In shale/tight oil, it has been demonstrated by several labs using Bakken and other basins’ tight rocks as example, that oil could be exchanged out through so called imbibition processes. By adding fresh water and enhanced by chemicals, more oil could come out spontaneously from cuttings and cores of tight rocks without external driving force or pressure.
In Bakken, although EOG has demonstrated what Scott’s papers shown as “peacock feathers” decline curves (figure on the right side from Scott’s 1st paper), the overall oil production decline is much different to such “peakcock feathers”, as shown in the figure above, suggesting different rocks in the basin might behave differently, and the fracking and completion methods could also make the differences.
ChemEOR did an exciting demonstration of how imbibition help oil production in tight rocks (SPE147531). By adding surfactant chemicals and it is shown (figures below) that we could significantly improve oil recovery through imbibition process.
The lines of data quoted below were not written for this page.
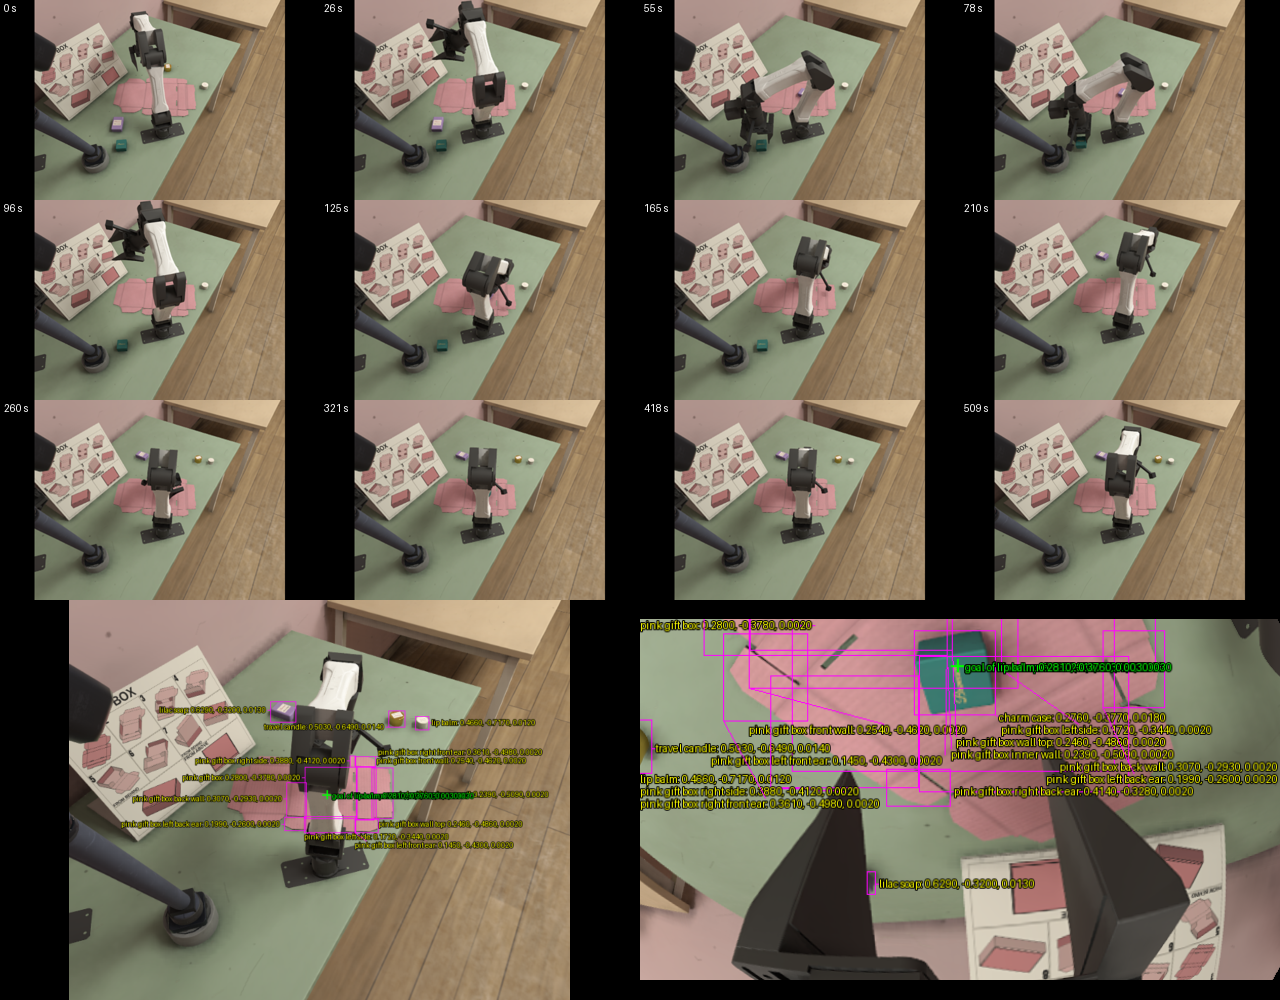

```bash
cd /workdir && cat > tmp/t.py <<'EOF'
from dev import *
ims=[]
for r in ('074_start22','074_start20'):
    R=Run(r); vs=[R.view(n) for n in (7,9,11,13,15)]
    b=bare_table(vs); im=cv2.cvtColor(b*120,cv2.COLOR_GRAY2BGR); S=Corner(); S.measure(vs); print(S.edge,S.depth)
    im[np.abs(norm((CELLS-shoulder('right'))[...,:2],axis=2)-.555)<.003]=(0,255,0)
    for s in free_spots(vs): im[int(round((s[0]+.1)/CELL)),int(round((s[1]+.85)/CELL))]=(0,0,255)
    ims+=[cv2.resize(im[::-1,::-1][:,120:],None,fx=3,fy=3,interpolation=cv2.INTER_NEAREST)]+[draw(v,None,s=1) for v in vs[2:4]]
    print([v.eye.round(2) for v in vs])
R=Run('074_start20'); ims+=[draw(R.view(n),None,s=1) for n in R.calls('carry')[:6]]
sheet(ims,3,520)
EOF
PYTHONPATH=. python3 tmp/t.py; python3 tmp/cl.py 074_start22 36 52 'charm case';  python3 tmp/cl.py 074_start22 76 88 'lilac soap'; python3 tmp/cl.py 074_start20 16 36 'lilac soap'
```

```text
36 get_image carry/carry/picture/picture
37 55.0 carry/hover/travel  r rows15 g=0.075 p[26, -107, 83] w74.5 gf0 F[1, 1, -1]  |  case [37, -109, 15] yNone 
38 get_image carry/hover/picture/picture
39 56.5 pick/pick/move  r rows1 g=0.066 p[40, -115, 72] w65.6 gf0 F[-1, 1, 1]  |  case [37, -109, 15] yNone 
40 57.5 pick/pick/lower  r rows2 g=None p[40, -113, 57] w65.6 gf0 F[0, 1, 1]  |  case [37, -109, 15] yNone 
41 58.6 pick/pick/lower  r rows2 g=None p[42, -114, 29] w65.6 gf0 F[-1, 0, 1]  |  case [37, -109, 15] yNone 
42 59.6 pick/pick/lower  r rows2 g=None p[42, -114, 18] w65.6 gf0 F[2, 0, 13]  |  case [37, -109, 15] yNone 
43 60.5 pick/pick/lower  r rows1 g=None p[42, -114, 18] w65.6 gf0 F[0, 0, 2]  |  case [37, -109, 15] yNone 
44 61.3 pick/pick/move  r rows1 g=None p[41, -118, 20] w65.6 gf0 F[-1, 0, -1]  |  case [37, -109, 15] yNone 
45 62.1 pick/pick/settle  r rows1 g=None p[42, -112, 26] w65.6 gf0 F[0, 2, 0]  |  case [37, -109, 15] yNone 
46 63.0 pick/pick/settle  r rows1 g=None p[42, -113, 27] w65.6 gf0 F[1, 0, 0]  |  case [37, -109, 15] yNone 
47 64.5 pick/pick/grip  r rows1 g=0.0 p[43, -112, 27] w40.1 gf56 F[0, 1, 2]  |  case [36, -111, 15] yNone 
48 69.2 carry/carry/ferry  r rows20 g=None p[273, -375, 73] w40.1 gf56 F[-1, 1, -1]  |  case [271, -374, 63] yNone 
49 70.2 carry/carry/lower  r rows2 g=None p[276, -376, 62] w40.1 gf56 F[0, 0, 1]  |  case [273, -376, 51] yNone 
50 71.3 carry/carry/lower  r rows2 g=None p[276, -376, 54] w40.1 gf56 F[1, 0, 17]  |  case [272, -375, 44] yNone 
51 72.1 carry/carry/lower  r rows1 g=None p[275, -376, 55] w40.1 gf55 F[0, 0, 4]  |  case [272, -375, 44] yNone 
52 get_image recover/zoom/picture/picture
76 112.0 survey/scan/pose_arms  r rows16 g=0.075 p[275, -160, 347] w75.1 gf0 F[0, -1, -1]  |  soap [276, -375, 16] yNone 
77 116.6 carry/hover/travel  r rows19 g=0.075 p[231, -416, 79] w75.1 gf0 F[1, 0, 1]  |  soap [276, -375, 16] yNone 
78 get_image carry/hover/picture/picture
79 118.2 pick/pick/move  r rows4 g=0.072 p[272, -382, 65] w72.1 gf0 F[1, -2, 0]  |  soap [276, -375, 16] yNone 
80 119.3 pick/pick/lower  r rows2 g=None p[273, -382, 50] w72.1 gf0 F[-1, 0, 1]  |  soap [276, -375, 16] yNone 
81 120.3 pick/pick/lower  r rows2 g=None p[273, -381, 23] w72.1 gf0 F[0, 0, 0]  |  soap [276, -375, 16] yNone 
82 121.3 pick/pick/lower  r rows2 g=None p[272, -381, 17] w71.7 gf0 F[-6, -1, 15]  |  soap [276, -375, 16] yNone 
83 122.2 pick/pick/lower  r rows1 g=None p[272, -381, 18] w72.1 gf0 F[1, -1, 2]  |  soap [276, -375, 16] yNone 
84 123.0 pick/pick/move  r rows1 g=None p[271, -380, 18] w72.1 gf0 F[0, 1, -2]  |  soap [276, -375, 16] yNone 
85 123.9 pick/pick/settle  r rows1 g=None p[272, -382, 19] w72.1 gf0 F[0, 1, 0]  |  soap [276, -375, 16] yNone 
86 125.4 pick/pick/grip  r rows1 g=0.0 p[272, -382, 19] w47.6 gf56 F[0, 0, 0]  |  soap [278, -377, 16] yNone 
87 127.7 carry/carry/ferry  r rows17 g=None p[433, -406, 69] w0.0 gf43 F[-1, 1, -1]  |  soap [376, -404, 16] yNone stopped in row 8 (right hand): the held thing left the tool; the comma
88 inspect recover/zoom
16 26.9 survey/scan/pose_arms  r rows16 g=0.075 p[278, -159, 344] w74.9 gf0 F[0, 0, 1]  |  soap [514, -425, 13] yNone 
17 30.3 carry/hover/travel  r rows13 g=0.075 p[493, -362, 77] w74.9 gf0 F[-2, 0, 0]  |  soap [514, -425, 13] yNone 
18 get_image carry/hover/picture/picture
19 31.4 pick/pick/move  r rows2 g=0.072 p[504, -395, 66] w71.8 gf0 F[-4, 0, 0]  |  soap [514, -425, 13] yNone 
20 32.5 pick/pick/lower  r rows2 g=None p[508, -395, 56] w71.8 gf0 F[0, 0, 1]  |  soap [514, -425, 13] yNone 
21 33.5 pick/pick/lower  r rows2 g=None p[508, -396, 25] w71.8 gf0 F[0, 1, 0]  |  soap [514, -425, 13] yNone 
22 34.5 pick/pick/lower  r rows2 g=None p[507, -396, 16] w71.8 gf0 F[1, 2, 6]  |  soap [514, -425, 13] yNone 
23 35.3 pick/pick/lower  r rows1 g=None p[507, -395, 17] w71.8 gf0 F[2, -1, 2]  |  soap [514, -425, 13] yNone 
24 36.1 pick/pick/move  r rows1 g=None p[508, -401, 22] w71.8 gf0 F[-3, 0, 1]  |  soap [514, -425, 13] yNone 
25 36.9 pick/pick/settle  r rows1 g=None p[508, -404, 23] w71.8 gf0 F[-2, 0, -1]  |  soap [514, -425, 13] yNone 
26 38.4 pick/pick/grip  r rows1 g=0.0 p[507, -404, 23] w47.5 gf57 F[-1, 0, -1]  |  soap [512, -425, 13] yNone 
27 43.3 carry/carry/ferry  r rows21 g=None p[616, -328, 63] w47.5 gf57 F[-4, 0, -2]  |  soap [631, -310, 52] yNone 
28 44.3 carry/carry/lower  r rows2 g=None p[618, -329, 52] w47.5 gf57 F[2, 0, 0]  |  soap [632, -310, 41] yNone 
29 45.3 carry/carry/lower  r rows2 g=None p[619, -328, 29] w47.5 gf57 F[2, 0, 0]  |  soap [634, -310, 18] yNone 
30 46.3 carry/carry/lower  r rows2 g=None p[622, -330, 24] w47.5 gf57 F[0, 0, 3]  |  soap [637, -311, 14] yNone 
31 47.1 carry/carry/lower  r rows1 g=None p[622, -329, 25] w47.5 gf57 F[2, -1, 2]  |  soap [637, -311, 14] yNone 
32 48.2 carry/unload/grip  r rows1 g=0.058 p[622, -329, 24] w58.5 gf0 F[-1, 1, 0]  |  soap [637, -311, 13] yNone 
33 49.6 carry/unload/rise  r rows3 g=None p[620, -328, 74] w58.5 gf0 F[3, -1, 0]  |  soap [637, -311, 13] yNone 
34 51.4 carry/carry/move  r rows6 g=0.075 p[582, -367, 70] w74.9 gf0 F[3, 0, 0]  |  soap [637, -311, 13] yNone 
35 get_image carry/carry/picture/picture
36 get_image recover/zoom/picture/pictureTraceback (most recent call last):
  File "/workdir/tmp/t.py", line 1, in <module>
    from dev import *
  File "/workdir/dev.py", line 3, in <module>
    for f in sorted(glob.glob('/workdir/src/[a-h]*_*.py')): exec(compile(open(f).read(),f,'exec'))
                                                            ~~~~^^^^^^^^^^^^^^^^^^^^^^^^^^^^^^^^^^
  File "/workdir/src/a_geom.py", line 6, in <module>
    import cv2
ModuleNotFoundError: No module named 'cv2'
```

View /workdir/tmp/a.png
The oil recovery could be increased well over 10 folds compared to using only 2% KCl water and achieve recovery close to 40% from a Bakken core (last figure below)!
In shale gas, this imbibition production mechanism is no more clearly pronounced than the imbibition test that Professor Terry Engelder demonstrated with a week old dry shale cutting after retrieving from a lateral well in Marcellus drilled with oil based mud. The thin shale cutting was still able to hold quite some gas even after exposing to the air for a week. Then, after Terry impinges a micro water droplet on the dry cutting chip, surprisingly, micro gas jets started coming out from the cutting and are visible in the water droplet, and this lasted over 17 minutes (figures below).
“what’s happening is we have a chip (shale cutting) here, sitting on the desktop and holding gas in it, virtually forever. And when you put water on it, the water imbibes, and as it imbibes, it drives out gas in the pore space.”— Professor Terry Engelder lecture in Yale on Youtube, from 50 minutes.
I want to highlight several issues about Professor Engelder’s vivid demo:
- How much amount of gas is ejected from each gram of cutting after water droplet is impinged upon the cuttings?
- As one would argue that gas might have also been ejected without water droplet, so the next question is — if such rate has been maintained constant without water in the past 7 days, what kind of gas volume should be trapped inside the cuttings? It will be outrageous amount of gas trapped if such rate is maintained over a week. In fact the rate should be even higher earlier as the pressure was higher. A fiction could be coming true — we might be able use a small cylinder filled with such cuttings and get enough gas out to drive a car for 100 miles.
- If gas has not been released at such high speed, i.e. visible micro gas jets, after water droplet is impinged, what’s holding the gases for a week? I used the model that Prof. Engelder in his paper about this demo and also addressing the concern of the fate of the fracking water as a majority part of the fracking water never returns in some of the prolific shale/tight gas and oil reservoirs.
I replaced the 200million years with 7 days, and 40meters of shale with 1mm of shale cuttings, and the conclusion is that the permeability of this cutting has to be smaller than 5E-5 nanoDarcyin order to hold the gas for a week. As shale’s permeability is much larger than nano Darcy in both the vertical and horizontal direction of the chip, the force that actually holding the gas for a week has to be water induced capillary force.
The water, once dreaded by oil and gas production, is actually helping the tight oil and gas production in an unexpected way —- “imbibition”!